Turns out, being a heroin addict/thief was going to be the high point of Mark's life. You thought the 1990s were awful? Welcome to the 2010s. Whatever sparse, cold satisfaction might have been wrung from Trainspotting's punk insolence is gone from T2, replaced with an exhausted, bitter cynicism that barely has any tolerance for melancholy and even less room for sympathy.

It's today in T2, and Mark (Ewan McGregor), fleeing a failed marriage, returns from an extended sojourn in Amsterdam to discover that Simon (Jonny Lee Miller)—aka Sick Boy—is landlord of a rundown pub; Begbie (Robert Carlyle) is in prison; and Spud (Ewen Bremner) is still a junkie. None of them are very happy to see Mark, and indeed his motive in turning up seems to be more akin to a pendulum swinging inevitably back to its starting point than any genuine desire to see his old friends.

What happens from there includes more felonies, a bit of drug use (though not much; Mark is mostly addicted to exercise these days) and some traditional male bonding (or re-bonding, in this case). It's inevitably less shocking than Trainspotting was, partly because its characters are older, a tad wiser and too worn-out by living on the edge to do that anymore.

We're no longer surprised by Boyle's genius; Trainspotting was only his second feature, and we now know what to expect from him. Of course, he is a master, and T2 is visually stirring and exciting. One particularly heart-wrenching image lets a shadow on a wall emphasize the hole that the death of Mark's mother left on his little family and childhood home.

But the most intriguing aspects of T2 are thematic, in the passage of time not only for these characters but for the world. The film was shot last summer, after the Brexit vote and after Donald Trump had secured the Republican presidental nomination, and it can't help but score zingers on the same forces of cultural retreat and retrenchment that have driven these connected realities. (T2 is very British, but it will resonate with Americans, too.)

Mark arrives back in Edinburgh to find a very different city from 1996, all Starbucks and pretty, young Eastern European things handing out brochures in tiny tartan skirts. He's amused by this—Amsterdam had been much the same—and later he gets involved in a scam with Simon to get some EU development money for a rather shady improvement to his pub.

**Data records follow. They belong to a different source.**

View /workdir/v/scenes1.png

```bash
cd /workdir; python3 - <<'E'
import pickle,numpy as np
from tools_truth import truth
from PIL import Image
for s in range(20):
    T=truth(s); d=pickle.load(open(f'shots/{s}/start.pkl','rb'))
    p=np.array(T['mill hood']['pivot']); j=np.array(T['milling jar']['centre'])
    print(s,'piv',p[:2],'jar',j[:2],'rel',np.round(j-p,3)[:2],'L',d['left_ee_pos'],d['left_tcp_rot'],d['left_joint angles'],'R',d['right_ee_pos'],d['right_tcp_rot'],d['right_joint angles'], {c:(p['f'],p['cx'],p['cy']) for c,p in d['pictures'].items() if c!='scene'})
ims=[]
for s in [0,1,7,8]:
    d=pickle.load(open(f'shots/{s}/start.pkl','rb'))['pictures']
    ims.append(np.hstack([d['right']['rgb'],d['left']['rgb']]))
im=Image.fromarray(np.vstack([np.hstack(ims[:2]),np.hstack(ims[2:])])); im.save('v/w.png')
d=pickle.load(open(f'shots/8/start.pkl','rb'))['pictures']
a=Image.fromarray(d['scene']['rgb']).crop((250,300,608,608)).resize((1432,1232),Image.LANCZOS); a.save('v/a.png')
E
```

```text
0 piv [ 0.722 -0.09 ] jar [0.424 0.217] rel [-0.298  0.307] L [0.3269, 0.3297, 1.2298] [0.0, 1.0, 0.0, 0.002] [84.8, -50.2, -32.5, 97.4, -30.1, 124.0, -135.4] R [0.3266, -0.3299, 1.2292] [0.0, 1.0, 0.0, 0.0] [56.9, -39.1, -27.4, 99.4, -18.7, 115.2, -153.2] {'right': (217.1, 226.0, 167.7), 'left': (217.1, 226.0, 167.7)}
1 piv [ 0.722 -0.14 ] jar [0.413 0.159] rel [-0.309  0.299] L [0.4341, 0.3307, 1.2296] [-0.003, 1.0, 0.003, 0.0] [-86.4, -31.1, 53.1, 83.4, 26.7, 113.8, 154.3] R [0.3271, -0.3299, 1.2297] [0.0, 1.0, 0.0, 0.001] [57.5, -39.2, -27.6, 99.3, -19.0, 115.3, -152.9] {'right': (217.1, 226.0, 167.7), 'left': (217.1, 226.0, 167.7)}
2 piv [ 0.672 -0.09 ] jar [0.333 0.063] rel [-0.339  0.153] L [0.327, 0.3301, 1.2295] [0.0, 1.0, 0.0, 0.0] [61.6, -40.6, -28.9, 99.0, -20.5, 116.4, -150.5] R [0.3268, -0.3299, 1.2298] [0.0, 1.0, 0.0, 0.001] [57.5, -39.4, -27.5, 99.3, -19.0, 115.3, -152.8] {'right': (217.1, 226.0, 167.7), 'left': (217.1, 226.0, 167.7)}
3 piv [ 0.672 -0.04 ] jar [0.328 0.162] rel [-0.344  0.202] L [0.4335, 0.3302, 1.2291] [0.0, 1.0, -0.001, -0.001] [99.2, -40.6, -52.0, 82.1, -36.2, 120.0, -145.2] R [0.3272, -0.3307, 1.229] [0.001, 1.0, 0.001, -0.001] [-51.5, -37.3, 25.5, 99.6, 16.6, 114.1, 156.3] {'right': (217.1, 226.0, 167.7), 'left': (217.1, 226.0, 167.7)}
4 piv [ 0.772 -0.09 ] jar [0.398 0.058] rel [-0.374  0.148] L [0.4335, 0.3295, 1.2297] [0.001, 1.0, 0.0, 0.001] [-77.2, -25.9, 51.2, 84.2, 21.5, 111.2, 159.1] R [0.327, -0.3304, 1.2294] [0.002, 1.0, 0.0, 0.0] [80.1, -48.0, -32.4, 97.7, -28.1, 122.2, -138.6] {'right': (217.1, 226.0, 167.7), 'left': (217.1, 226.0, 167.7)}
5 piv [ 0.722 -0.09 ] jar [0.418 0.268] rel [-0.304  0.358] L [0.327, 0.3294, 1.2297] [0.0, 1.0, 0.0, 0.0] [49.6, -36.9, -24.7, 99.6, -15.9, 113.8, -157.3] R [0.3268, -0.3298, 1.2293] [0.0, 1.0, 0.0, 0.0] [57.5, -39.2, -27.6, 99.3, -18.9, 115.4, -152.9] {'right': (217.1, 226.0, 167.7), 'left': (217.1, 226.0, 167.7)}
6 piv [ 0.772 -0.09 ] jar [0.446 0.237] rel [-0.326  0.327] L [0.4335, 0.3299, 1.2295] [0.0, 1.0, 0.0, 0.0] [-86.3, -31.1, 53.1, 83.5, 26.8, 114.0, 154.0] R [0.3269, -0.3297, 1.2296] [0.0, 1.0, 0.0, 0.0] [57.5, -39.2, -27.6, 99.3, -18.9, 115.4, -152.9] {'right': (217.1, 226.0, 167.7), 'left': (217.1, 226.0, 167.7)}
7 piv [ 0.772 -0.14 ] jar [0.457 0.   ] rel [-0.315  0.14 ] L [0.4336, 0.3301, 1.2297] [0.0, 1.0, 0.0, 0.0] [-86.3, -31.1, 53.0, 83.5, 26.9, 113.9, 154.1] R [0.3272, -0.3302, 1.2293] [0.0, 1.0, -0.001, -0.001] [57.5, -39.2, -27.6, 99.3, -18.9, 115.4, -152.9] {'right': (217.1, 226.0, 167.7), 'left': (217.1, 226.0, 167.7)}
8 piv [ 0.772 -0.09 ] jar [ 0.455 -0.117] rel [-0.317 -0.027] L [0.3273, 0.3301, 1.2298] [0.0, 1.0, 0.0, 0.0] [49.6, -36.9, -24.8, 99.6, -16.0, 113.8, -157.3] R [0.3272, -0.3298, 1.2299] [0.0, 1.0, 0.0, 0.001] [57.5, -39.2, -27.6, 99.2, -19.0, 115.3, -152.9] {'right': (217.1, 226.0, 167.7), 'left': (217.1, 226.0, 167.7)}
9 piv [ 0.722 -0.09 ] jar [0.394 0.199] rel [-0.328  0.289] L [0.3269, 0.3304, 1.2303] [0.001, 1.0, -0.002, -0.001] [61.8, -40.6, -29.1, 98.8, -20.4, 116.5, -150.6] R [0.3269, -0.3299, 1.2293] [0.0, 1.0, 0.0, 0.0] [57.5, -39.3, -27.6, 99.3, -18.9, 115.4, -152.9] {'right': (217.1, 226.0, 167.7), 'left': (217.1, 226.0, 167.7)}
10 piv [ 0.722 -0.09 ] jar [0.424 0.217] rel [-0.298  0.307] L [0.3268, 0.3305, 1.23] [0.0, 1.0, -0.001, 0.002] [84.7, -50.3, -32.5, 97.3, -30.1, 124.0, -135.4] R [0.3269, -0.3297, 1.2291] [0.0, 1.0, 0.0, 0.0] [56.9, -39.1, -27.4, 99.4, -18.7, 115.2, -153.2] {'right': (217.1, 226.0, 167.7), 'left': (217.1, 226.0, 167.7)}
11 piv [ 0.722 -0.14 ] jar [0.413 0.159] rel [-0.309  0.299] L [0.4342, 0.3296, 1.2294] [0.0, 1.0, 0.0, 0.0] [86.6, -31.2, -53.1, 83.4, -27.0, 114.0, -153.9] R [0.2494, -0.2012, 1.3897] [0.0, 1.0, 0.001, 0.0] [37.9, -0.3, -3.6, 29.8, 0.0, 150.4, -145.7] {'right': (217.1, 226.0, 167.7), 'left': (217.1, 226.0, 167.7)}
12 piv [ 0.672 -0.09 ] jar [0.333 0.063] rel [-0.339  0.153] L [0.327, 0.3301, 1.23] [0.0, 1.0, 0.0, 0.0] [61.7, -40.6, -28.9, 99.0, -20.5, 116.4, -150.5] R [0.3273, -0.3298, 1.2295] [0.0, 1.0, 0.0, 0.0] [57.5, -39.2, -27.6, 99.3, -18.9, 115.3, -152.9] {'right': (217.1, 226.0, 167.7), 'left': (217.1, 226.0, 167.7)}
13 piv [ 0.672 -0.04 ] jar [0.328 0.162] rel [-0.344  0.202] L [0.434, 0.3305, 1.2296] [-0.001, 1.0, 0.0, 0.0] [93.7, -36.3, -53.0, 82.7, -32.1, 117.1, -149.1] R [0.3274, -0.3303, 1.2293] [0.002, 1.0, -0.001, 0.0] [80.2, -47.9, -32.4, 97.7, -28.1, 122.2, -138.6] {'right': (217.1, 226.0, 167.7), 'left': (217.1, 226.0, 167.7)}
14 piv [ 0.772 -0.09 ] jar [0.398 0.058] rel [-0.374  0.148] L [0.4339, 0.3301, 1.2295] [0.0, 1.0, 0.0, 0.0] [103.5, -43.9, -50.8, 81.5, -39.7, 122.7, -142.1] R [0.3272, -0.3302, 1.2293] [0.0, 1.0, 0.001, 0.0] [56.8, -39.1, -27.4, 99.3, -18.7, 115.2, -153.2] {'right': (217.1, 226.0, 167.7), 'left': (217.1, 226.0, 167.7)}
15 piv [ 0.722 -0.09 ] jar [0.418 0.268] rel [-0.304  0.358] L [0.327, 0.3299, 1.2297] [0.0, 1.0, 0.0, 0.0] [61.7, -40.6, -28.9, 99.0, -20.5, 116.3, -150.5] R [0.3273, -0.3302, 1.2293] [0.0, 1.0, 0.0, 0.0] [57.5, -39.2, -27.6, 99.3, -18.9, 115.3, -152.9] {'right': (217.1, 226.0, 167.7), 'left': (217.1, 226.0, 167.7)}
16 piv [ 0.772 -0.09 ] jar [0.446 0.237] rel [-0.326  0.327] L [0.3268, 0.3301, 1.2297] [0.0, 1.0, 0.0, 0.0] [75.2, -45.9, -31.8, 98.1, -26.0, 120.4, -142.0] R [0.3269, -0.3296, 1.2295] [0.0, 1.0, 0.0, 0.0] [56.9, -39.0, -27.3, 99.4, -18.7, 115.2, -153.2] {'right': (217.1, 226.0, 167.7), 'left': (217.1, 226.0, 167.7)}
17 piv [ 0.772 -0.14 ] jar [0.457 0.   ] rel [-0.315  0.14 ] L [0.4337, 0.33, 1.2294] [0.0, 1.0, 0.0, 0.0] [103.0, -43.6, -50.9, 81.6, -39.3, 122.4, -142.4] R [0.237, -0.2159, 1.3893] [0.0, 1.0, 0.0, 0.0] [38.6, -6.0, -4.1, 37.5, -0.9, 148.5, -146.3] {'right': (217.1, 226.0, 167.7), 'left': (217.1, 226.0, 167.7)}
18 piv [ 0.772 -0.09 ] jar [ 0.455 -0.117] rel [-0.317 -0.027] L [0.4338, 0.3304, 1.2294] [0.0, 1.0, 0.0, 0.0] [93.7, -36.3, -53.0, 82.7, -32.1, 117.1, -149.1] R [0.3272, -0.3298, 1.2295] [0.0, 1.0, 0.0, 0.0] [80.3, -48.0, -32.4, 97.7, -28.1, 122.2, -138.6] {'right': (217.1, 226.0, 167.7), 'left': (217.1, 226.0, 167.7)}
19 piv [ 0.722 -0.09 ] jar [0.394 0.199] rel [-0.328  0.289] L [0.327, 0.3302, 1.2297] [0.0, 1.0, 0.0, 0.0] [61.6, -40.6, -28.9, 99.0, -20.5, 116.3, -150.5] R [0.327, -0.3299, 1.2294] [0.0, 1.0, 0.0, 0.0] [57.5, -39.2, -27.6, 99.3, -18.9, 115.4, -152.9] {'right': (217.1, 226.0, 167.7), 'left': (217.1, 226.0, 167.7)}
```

There's a Euro cheeriness to T2, and a definite smack at those who cling to ancient, local identities, like the members of a social club who can't let go of a military victory that happened in 1690, and whom Mark and Simon are able to rip-off because they are so predictable in their singlemindedness.

Mark's got a new "choose life" speech here, and it's all about the brutality of social media and the crushing horribleness of the economy. But there's nothing nostalgic, no yearning for the past, and when it seems as if Mark is about to descend into sentimentality over his return home, Simon warns him to snap out of it: "You're a tourist in your own youth," Simon moans in such a way as to suggest that this is not a good idea.

There might be a lot of rage against the reality of Brexit and Trump, but there's no suggestion of going backward—only forward and through.